Apalagi, mendekati tahun politik 2022 hingga 2024, penulis yakin, politisi dan elite selalu menghembuskan momentum dengan menampilkan dirinya sebagai bagian dari keluarga besar HMI ataupun warga negara dalam memberi ucapan kepada siapa dan elemen apa saja dengan dalih kepentingan bangsa dan negara.

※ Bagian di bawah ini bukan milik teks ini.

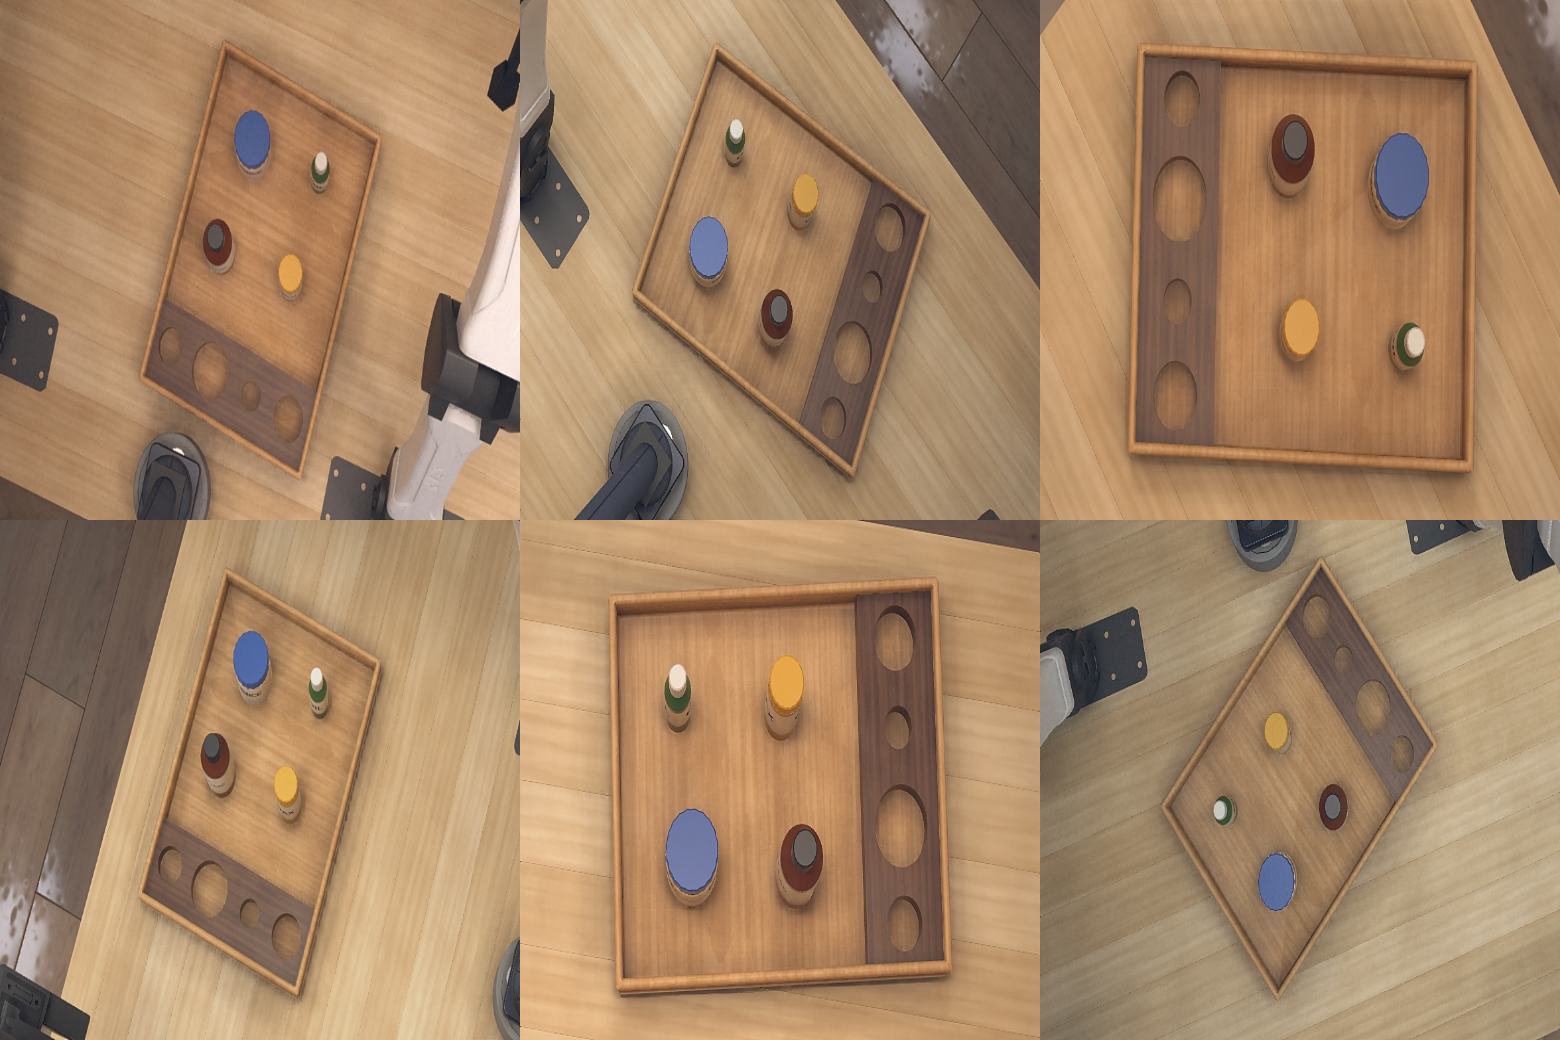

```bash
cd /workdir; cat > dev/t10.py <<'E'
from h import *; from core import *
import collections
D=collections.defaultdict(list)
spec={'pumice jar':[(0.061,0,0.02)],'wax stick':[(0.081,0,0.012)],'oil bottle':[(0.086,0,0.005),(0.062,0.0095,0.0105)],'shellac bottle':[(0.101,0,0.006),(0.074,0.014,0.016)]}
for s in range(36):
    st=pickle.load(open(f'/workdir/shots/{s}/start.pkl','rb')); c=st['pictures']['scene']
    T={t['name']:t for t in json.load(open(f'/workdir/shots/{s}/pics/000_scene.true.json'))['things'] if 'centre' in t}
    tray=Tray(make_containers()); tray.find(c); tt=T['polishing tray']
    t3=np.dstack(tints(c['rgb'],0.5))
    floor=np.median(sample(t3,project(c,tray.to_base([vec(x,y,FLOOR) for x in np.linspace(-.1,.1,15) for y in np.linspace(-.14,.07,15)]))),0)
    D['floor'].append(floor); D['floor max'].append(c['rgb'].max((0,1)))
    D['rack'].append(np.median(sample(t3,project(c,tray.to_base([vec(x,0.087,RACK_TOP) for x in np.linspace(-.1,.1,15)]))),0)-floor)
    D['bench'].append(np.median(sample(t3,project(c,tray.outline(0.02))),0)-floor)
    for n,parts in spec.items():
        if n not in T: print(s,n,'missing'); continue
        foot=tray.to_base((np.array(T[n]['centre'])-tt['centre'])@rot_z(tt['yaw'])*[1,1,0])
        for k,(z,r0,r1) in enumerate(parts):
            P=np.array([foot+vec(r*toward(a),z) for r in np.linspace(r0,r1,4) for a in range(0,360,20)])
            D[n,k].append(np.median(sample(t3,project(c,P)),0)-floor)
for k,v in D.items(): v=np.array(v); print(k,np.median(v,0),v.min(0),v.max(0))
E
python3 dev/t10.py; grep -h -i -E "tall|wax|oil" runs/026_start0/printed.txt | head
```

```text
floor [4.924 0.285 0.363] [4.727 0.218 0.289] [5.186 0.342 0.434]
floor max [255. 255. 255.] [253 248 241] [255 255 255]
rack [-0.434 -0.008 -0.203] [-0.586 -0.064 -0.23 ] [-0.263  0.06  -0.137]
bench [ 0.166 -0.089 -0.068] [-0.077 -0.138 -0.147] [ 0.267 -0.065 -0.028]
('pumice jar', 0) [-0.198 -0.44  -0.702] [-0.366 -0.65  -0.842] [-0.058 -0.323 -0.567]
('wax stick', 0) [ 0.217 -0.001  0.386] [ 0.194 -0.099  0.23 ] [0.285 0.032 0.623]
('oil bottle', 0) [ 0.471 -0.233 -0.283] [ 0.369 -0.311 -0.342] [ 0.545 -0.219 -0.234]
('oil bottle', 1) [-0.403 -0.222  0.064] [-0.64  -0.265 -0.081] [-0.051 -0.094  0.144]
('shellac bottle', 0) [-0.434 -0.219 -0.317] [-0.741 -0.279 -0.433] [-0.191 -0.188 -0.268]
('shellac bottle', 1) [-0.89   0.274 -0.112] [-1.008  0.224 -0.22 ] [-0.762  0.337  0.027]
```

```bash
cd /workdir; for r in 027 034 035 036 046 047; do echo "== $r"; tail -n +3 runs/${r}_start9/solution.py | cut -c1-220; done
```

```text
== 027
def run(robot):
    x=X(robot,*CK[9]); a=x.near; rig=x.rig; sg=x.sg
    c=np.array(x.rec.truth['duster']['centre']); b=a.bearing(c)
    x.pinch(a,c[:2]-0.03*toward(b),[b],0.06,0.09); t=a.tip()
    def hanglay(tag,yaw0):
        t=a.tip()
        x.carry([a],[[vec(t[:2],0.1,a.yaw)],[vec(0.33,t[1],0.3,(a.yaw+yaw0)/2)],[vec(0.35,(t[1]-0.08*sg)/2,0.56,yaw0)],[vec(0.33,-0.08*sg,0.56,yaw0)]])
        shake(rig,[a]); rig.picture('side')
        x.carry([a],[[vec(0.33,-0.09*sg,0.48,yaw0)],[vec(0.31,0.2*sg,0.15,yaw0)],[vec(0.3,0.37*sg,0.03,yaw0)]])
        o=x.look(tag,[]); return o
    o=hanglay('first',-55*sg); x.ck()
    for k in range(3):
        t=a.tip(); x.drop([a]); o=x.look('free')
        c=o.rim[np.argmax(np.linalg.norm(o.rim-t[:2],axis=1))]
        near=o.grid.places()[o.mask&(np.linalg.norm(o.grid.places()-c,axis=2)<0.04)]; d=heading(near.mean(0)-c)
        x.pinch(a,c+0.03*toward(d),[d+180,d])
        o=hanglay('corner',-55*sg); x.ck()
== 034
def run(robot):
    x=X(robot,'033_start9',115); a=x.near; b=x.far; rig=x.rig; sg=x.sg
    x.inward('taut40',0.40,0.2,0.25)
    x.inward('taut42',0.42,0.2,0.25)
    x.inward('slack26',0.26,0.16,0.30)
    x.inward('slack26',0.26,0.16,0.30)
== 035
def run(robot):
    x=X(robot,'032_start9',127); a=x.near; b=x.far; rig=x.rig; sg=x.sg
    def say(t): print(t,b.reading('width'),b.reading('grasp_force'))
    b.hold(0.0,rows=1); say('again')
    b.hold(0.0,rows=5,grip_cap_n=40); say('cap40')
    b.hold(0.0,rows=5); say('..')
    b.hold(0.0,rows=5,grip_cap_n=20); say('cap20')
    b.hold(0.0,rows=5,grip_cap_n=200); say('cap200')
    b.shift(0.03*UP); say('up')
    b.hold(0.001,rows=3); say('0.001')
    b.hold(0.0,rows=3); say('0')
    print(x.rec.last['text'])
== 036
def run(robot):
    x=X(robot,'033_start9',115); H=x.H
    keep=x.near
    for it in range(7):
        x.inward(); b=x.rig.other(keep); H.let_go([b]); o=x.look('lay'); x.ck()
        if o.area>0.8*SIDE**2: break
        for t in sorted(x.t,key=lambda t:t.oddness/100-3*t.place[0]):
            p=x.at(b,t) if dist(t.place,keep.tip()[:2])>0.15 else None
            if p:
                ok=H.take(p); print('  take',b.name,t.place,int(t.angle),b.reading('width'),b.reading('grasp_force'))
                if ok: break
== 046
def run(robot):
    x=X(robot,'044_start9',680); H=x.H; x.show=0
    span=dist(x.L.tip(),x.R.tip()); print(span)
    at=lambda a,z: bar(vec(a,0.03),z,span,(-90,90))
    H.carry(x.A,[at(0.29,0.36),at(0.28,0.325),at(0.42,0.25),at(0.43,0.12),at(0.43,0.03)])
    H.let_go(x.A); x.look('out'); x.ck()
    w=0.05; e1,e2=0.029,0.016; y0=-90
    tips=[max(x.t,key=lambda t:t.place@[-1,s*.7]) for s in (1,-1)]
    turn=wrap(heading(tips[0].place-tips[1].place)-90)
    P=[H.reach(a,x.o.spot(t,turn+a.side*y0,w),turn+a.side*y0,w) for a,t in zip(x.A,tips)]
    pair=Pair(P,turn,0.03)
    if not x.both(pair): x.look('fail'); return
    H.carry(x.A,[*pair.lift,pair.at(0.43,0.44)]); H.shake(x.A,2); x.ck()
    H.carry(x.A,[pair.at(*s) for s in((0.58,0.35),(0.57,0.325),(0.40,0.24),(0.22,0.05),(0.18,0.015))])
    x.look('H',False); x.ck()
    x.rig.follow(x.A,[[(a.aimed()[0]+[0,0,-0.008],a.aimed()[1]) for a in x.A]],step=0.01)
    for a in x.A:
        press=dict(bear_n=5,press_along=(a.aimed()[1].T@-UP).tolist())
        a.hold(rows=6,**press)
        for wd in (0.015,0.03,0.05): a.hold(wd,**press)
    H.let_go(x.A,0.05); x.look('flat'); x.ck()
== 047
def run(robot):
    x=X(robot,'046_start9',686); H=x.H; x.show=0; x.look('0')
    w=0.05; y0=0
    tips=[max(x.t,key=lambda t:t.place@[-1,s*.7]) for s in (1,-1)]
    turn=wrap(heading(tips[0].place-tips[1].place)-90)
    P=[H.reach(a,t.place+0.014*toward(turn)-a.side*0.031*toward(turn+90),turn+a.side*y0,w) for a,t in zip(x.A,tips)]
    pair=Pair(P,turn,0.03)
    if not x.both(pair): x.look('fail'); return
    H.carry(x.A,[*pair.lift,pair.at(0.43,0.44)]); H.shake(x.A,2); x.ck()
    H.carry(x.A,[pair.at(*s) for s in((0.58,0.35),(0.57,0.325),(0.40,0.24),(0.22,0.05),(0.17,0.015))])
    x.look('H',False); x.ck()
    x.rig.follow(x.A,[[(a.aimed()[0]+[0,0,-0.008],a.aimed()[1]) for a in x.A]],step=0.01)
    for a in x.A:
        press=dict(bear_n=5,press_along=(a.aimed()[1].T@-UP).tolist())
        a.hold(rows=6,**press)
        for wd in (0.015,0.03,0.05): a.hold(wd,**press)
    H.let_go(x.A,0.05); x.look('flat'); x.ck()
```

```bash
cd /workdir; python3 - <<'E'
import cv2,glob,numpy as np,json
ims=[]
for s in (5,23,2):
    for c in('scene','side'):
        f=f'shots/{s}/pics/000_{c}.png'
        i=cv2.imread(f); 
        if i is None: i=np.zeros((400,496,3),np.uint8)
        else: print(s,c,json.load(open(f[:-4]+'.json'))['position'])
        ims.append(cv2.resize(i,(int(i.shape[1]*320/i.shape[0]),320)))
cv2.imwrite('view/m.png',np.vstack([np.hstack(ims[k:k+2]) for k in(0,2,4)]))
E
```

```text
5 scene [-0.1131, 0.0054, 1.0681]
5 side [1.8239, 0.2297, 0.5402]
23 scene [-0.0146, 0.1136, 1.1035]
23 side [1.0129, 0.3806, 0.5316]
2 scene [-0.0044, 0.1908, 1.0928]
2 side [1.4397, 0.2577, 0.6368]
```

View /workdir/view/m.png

Sebagaimana kita juga melihat spirit awal berdirinya HMI yang diprakarsai Lafran Pane—salah satu tokoh bangsa dan pahlawan nasional—yang saat itu, di salah satu ruangan kuliah STI (Sekolah Tinggi Islam)—yang sekarang UII (Universitas Islam Indonesia)—di Jalan Setiodiningratan (sekarang Panembahan Senopati). Dalam memimpin rapat tersebut, Lafran Pane mengatakan, “Hari ini, Rabu, tanggal 14 Rabiul Awal 1366 H, bertepatan dengan 5 Februari 1947, kita siap membentuk organisasi mahasiswa Islam karena persiapan yang diperlukan sudah beres”. Yang mau menerima HMI sajalah yang diajak untuk mendirikan HMI dan yang menentang biarlah terus menentang. Toh, tanpa mereka, organisasi ini bisa berdiri dan berjalan.
HMI akhirnya berproses dan berumur dewasa hingga kini, masuk 75 tahun, menjadi bagian dari perjuangan perjalanan bangsa. Ibarat kapal, ada HMI di dalam NKRI dan mengarungi bahtera kehidupan kapal yang sedang menuju pada satu tujuan. Di dalamnya terisi jutaan penumpang menuju satu tujuan.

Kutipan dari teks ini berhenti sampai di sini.